Este estudo trata-se de um relato de experiência sobre a adaptação do Programa de Desenvolvimento Interpessoal G10 para a modalidade on-line, ante as medidas relacionadas ao distanciamento social em decorrência da covid-19.

Participantes dos grupos

Foram realizados três grupos on-line, cada um com média de seis a sete participantes, totalizando 22 participantes, sendo estes em sua maioria do sexo feminino e com idades variando entre 21 e 61 anos. Quanto à questão ocupacional, os participantes relataram ser profissionais liberais (n = 8), professores (n = 10) e estudantes (n = 4). Apenas 14 participantes preencheram os instrumentos na reavaliação.

Instrumentos

Os instrumentos utilizados para avaliação e realização dos participantes foram:

• Questionário sociodemográfico para coleta de dados como sexo, idade, escolaridade, estado civil, profissão, entre outros;

• Depression Anxiety and Stress Scale (DASS-21) (Lovibond & Lovibond, 1995) - Short Form. A DASS-21, adaptada e validada para a população brasileira por Vignola e Tucci (2014), se divide em três subescalas do tipo Likert, de quatro pontos, totalizando 21 perguntas. Cada subescala é composta por sete itens, destinados à avaliação de depressão, ansiedade e estresse. O resultado é obtido pela soma dos escores dos sete itens para cada uma das três subescalas. Ao final, a escala fornece três notas, uma para cada subescala, em que o mínimo é "0" e o máximo "21". Foi utilizada a escala DASS-21 para avaliação e reavaliação dos participantes, com o objetivo de acompanhá-los em relação a ansiedade, estresse e depressão, bem como a fim de verificar os efeitos provocados pela intervenção sobre esses sintomas.

Intervenção

O programa G10 on-line faz parte do Programa de Desenvolvimento Interpessoal G10, do Grupo de Pesquisa "Avaliação e Atendimento em Psicoterapia Cognitiva e Comportamental" (GAAPCC), do Programa de Pós-graduação em Psicologia da Pontifícia Universidade Católica do Rio Grande do Sul (PUCRS).

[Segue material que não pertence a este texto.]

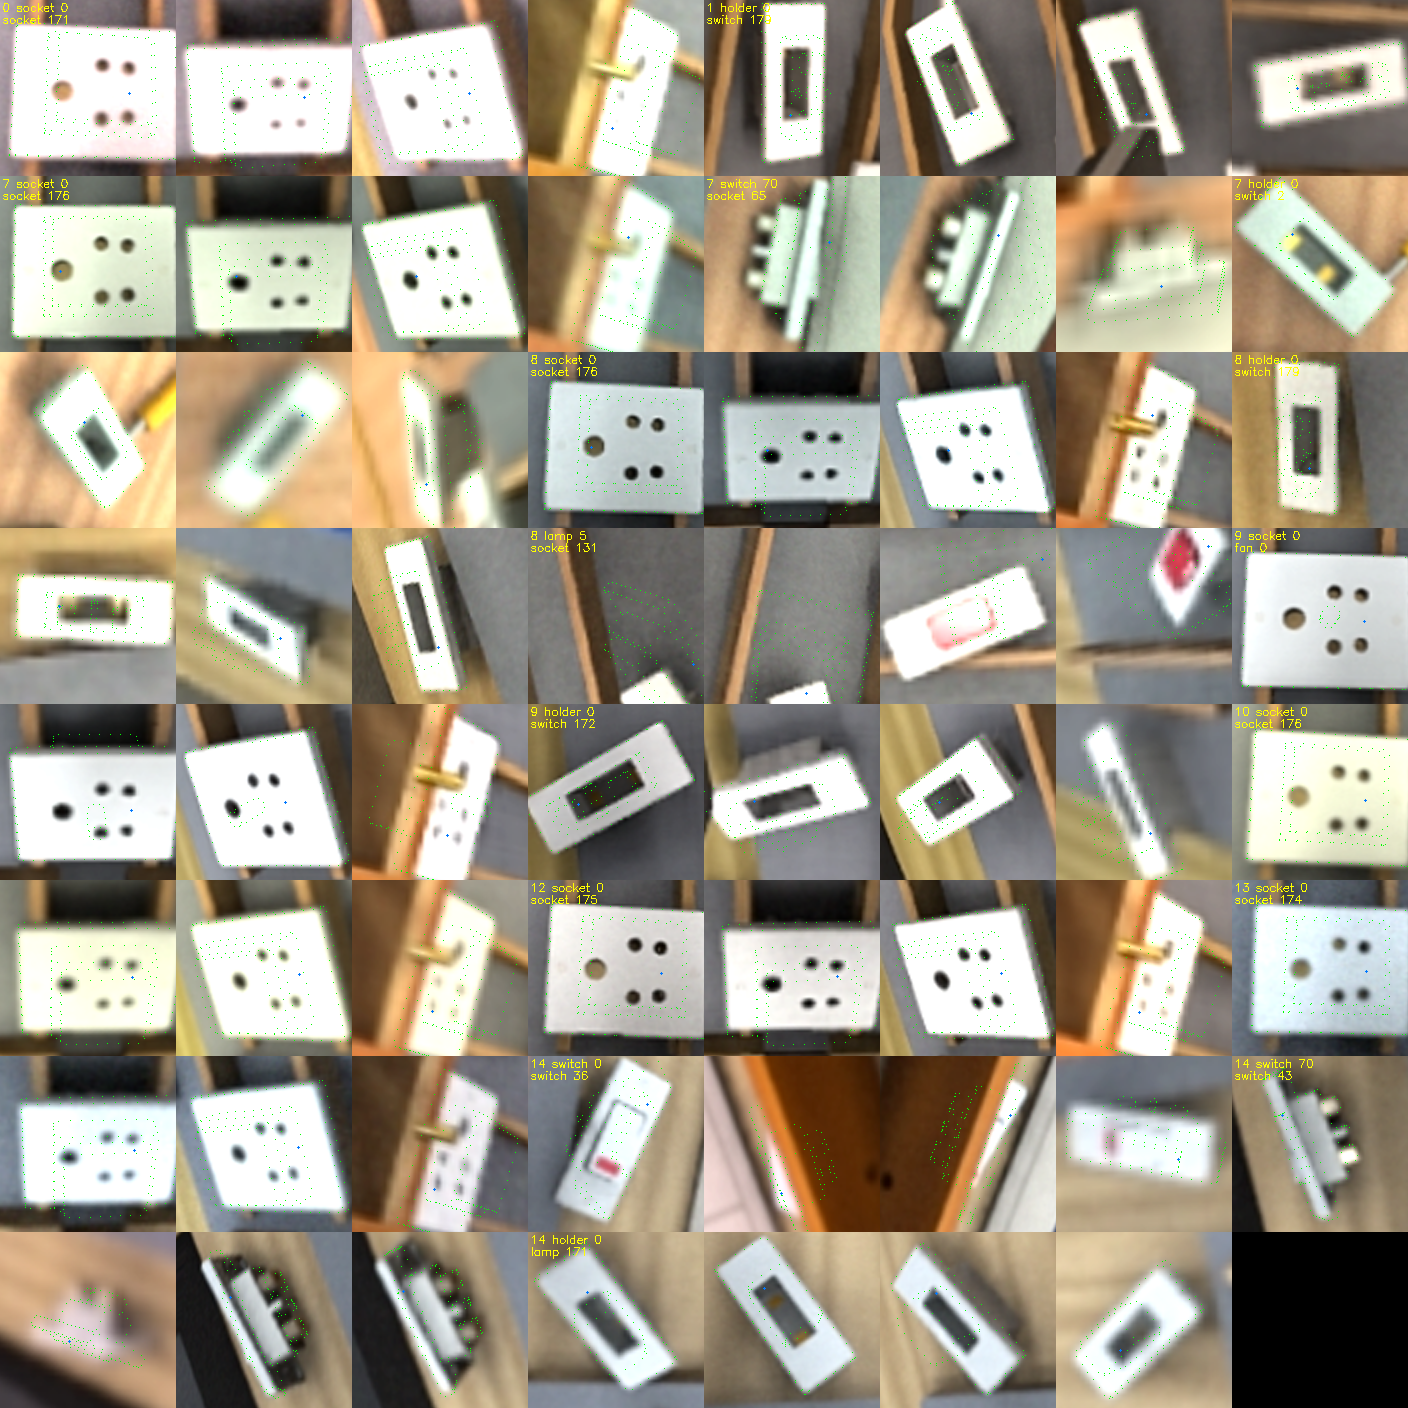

O programa G10 tem por objetivo promover o desenvolvimento pessoal e social, ampliando o olhar dos indivíduos sobre si mesmos e sobre a comunidade na qual vivem, fortalecendo os vigores psíquicos de cada participante, bem como do grupo como um todo. Visando o desenvolvimento intrapessoal e interpessoal dos participantes, durante os encontros são utilizadas técnicas cognitivo-comportamentais (como identificação de pensamentos automáticos), ampliação do repertório e estratégias de enfrentamento, treinamento de habilidades e técnicas sobre empatia, assertividade e mindfulness. O modelo cognitivo também foi parte fundamental dos encontros. A forma como as pessoas se sentem emocionalmente e a forma como se comportam podem ser mediadas pelo processamento cognitivo de como percebem ou interpretam os eventos (Beck, 2013). Pensamentos disfuncionais, distorções cognitivas e suas crenças subjacentes estão diretamente associados ao sofrimento psicológico e à psicopatologia (Knapp & Beck, 2008). Assim, seguindo os pressupostos da TCC, o programa G10 tem como um de seus objetivos oferecer aos participantes uma compreensão do funcionamento humano.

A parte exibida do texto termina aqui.